Sixteen trials were included; study sizes ranged from 30 to 346 participants. PEDro quality scores ranged from 4 to 9 out of 10 and 10 studies were deemed to be of high quality.
When compared to general exercise, motor control exercise reduced short-term pain (MD -7.80, 95% CI -10.95 to -4.65; seven trials) and intermediate-term pain (MD -6.06, 95% CI -10.94 to -1.18; three trials). It also reduced disability in the short-term (MD -4.65, 95% CI -6.20 to -3.11; six trials), intermediate-term (MD -4.86, 95% CI -8.59 to -1.13; three trials) and long-term (MD -4.72, 95% CI -8.81 to -0.63; three trials).
When compared to spinal manual therapy, motor control exercise led to no differences in pain but reduced disability in the short-term (MD -6.12, 95% CI -11.94 to -0.30; three trials), intermediate-term (MD -5.27, 95% CI -9.52 to -1.01; two trials) and long-term (MD -5.76, 95% CI -9.21 to -2.32; three trials).
When compared to minimal intervention, motor control exercise reduced pain and disability at all three time periods (two trials; three trials for short-term disability).
Four trials compared motor control exercise and multimodal physical therapy.
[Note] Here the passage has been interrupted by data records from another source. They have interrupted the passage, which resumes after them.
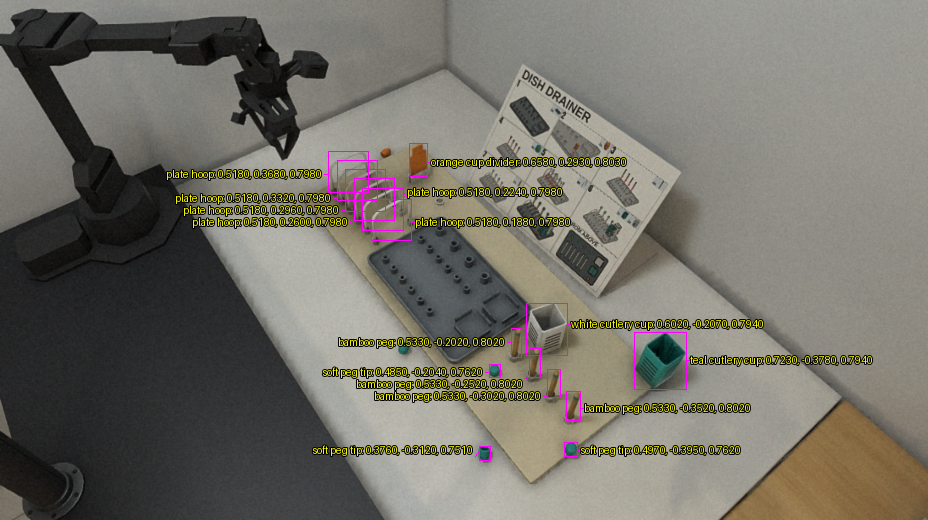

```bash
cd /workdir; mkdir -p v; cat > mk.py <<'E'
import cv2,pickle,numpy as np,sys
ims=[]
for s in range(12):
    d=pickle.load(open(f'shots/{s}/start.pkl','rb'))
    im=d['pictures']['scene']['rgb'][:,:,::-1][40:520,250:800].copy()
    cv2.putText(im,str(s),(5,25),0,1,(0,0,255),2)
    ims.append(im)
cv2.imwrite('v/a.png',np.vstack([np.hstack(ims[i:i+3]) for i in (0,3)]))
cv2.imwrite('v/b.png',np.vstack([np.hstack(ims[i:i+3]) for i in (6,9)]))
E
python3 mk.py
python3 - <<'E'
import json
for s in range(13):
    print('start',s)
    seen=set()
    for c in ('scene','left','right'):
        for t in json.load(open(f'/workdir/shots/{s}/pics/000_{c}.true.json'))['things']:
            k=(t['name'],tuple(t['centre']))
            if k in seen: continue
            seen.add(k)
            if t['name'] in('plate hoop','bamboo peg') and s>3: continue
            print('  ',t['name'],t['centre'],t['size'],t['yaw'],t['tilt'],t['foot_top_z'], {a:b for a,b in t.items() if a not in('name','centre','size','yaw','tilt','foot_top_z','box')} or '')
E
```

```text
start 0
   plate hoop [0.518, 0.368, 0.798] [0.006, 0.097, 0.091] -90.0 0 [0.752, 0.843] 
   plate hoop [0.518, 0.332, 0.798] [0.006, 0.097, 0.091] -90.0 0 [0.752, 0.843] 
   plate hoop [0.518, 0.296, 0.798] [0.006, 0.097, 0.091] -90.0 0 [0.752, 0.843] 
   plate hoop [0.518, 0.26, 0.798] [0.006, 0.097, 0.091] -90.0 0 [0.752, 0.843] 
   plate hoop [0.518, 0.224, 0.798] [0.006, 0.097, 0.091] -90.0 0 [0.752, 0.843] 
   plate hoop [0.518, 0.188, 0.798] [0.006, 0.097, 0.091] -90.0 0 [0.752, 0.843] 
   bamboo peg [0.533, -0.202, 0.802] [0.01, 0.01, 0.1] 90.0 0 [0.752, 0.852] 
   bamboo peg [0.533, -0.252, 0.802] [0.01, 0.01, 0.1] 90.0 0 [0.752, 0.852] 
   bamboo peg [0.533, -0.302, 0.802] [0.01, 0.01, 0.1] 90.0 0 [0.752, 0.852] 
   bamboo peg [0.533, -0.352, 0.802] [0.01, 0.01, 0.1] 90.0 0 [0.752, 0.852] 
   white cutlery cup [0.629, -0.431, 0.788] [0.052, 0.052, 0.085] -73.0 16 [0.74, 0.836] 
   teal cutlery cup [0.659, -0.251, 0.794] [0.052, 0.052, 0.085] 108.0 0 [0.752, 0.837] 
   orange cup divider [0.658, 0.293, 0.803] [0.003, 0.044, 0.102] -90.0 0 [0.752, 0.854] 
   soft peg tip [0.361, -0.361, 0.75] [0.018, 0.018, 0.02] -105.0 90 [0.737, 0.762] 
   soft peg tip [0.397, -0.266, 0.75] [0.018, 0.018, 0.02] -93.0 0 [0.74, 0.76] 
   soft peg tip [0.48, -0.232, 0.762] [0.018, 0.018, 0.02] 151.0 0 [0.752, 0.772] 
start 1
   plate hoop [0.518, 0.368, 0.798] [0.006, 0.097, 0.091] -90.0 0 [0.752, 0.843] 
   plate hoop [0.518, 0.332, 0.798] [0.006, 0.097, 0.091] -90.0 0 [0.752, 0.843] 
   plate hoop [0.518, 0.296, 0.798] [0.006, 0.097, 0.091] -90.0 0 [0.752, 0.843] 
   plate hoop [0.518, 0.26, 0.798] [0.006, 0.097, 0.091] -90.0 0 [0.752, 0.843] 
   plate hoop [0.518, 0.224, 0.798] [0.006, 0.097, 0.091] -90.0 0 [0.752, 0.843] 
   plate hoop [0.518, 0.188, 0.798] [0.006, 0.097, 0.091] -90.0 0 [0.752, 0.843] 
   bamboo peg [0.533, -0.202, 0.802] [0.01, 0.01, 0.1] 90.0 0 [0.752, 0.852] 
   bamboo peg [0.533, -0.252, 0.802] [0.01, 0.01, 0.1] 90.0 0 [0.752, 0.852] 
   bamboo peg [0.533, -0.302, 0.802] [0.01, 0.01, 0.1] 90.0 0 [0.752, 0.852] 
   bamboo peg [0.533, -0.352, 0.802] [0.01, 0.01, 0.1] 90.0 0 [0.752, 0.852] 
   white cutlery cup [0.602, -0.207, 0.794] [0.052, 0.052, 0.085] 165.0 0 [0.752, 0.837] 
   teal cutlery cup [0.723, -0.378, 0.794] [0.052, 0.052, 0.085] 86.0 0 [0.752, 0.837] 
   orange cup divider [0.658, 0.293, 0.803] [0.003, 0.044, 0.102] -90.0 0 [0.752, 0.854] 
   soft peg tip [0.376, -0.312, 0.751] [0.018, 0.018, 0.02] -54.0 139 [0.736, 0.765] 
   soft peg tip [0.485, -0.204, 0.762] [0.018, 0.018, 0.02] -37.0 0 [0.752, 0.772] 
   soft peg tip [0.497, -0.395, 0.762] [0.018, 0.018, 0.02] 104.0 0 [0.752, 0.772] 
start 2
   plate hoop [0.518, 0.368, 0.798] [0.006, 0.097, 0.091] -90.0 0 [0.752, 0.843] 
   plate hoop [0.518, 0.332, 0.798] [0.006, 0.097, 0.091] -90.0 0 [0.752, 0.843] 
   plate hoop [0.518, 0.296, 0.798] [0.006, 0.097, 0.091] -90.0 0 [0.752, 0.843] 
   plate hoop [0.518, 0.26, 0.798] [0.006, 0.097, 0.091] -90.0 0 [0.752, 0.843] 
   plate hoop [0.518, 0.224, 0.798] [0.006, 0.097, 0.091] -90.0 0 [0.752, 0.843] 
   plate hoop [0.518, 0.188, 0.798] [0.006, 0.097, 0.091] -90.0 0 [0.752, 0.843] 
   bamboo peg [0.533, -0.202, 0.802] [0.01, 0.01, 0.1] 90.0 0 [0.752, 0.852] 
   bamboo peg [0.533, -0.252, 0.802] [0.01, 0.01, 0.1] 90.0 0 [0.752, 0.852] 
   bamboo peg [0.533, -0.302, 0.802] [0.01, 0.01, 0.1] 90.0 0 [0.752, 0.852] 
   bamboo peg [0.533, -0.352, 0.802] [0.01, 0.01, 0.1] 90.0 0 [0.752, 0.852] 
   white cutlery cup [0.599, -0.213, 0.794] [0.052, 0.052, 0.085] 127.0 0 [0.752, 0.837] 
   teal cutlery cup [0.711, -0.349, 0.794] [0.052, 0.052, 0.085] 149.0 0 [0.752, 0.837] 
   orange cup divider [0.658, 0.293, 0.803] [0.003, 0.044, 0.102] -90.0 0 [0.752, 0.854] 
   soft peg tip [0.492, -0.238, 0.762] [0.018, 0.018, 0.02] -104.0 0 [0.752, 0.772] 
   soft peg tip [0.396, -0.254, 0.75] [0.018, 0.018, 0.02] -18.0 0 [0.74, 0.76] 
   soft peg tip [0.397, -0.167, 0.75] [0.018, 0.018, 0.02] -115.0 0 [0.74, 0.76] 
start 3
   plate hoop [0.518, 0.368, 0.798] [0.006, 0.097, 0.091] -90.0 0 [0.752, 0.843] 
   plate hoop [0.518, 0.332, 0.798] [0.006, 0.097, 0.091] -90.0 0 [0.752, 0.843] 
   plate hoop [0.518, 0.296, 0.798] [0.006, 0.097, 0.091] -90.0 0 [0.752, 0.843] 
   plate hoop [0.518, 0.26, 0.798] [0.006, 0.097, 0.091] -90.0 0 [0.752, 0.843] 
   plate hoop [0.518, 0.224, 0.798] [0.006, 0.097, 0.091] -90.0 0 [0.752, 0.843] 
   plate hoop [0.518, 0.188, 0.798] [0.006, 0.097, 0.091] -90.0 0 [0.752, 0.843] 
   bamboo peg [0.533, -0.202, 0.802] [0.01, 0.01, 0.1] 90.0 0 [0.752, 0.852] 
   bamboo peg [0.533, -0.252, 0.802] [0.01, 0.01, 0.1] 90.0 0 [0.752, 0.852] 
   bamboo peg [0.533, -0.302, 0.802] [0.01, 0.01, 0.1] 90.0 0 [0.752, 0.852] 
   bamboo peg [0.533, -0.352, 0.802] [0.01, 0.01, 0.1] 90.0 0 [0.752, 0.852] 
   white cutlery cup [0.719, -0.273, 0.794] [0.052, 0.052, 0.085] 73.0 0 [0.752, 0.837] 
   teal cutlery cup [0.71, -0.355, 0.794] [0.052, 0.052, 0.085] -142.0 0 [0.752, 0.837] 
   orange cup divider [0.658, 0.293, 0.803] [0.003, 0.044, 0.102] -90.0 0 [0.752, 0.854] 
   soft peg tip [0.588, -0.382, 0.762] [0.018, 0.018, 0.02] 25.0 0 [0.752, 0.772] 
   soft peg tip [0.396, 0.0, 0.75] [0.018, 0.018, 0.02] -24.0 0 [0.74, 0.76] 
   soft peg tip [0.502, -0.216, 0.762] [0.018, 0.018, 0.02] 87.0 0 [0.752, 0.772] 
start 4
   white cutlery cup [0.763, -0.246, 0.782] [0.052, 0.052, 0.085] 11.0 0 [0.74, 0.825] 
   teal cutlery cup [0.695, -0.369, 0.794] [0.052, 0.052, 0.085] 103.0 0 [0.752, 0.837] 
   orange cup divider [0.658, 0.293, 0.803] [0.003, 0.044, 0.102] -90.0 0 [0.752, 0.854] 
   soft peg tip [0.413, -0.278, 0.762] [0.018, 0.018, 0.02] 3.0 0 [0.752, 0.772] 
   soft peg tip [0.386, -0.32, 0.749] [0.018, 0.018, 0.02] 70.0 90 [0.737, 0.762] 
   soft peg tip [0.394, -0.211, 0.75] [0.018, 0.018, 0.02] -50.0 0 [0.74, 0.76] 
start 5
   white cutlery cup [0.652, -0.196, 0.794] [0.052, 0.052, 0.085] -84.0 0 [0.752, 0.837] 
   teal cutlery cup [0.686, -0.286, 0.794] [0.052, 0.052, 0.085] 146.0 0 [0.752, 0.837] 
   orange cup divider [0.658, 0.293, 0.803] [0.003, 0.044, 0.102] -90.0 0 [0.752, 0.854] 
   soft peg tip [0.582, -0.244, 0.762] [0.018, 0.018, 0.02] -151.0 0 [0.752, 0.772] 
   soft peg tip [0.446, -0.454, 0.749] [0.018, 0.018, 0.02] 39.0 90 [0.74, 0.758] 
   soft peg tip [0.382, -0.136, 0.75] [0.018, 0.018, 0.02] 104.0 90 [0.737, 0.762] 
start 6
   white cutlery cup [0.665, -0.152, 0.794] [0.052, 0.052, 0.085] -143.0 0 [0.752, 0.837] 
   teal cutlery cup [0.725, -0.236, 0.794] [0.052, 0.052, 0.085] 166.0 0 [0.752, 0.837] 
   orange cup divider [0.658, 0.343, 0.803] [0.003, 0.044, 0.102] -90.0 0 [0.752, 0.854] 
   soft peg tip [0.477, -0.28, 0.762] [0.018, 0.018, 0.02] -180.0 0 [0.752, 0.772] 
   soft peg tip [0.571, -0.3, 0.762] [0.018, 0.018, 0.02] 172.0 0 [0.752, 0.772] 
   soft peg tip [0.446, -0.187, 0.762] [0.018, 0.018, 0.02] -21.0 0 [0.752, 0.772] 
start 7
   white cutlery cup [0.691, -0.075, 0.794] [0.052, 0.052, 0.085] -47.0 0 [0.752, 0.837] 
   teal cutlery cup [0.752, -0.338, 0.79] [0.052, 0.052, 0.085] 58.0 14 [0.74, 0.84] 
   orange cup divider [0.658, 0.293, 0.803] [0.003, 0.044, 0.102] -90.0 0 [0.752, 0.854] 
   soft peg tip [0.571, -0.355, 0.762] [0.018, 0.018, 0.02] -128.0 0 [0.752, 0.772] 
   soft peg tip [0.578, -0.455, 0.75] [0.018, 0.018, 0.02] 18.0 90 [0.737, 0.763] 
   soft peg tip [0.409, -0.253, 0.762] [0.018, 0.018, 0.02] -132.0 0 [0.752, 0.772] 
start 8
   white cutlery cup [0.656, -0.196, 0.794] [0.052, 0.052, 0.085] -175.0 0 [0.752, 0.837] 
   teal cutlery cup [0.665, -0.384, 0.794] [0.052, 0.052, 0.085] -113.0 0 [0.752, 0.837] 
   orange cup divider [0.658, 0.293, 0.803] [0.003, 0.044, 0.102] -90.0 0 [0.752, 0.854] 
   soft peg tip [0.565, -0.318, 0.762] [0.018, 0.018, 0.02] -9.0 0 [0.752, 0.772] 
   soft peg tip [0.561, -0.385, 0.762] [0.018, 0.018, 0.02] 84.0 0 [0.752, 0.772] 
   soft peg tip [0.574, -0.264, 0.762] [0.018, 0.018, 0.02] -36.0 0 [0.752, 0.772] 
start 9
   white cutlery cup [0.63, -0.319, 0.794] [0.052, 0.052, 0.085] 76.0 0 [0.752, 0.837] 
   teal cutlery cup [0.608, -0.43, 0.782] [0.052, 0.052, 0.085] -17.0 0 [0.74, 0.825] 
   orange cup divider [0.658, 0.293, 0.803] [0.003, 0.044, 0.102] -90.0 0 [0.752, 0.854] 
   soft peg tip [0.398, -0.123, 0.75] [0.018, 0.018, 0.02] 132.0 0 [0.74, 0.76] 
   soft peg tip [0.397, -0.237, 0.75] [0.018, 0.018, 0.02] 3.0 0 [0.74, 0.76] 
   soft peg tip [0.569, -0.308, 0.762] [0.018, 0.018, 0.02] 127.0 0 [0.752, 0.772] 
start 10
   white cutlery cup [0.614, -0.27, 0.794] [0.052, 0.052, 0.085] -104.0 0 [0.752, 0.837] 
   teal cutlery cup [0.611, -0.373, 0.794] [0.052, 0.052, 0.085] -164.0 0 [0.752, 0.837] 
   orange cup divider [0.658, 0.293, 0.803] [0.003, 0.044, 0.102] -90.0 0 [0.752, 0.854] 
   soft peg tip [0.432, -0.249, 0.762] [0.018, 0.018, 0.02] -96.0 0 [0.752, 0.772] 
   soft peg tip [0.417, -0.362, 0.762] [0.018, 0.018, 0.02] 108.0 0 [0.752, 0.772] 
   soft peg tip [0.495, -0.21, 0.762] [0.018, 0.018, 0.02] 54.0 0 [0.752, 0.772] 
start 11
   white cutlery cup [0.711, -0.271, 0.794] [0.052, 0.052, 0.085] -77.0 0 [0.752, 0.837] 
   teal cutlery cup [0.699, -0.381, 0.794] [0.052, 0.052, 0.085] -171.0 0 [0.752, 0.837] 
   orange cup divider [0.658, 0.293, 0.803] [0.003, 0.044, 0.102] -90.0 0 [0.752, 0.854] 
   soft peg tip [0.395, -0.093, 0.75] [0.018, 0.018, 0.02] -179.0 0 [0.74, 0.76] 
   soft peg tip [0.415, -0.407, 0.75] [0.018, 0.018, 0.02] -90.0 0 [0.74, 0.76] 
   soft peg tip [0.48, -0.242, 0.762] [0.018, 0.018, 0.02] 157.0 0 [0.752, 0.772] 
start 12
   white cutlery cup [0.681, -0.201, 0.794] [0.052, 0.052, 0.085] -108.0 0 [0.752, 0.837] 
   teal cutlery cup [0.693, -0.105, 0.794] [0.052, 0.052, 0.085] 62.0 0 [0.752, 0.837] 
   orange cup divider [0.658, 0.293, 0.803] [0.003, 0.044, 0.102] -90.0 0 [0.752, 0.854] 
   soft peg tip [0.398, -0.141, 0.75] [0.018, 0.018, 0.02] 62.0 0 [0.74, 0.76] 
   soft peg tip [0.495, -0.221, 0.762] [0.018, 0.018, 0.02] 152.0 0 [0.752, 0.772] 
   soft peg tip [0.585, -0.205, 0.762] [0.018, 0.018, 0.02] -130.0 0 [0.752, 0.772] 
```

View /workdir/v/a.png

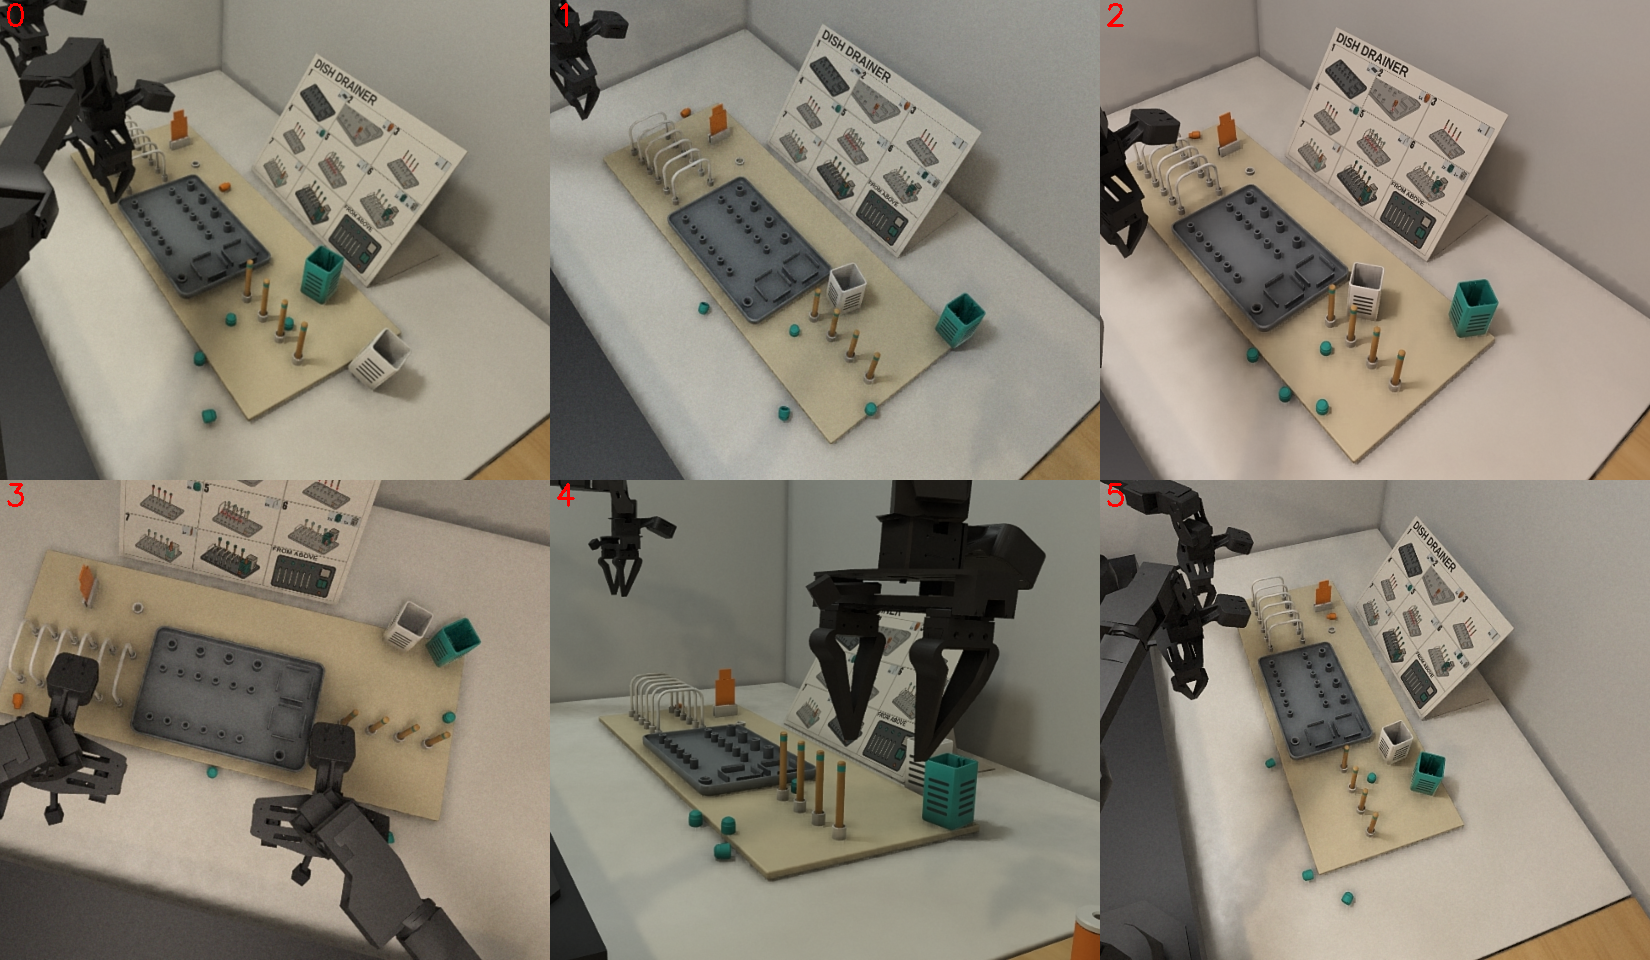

An analysis was only possible for the intermediate term where motor control exercise reduced pain (MD -14.20, 95% CI -21.23 to -7.16) and disability (MD -12.98, 95% CI -19.49 to -6.47; two trials).
Two trials considered motor control exercise as part of a multimodal therapy. No analysis could be conducted (results from the trials were presented).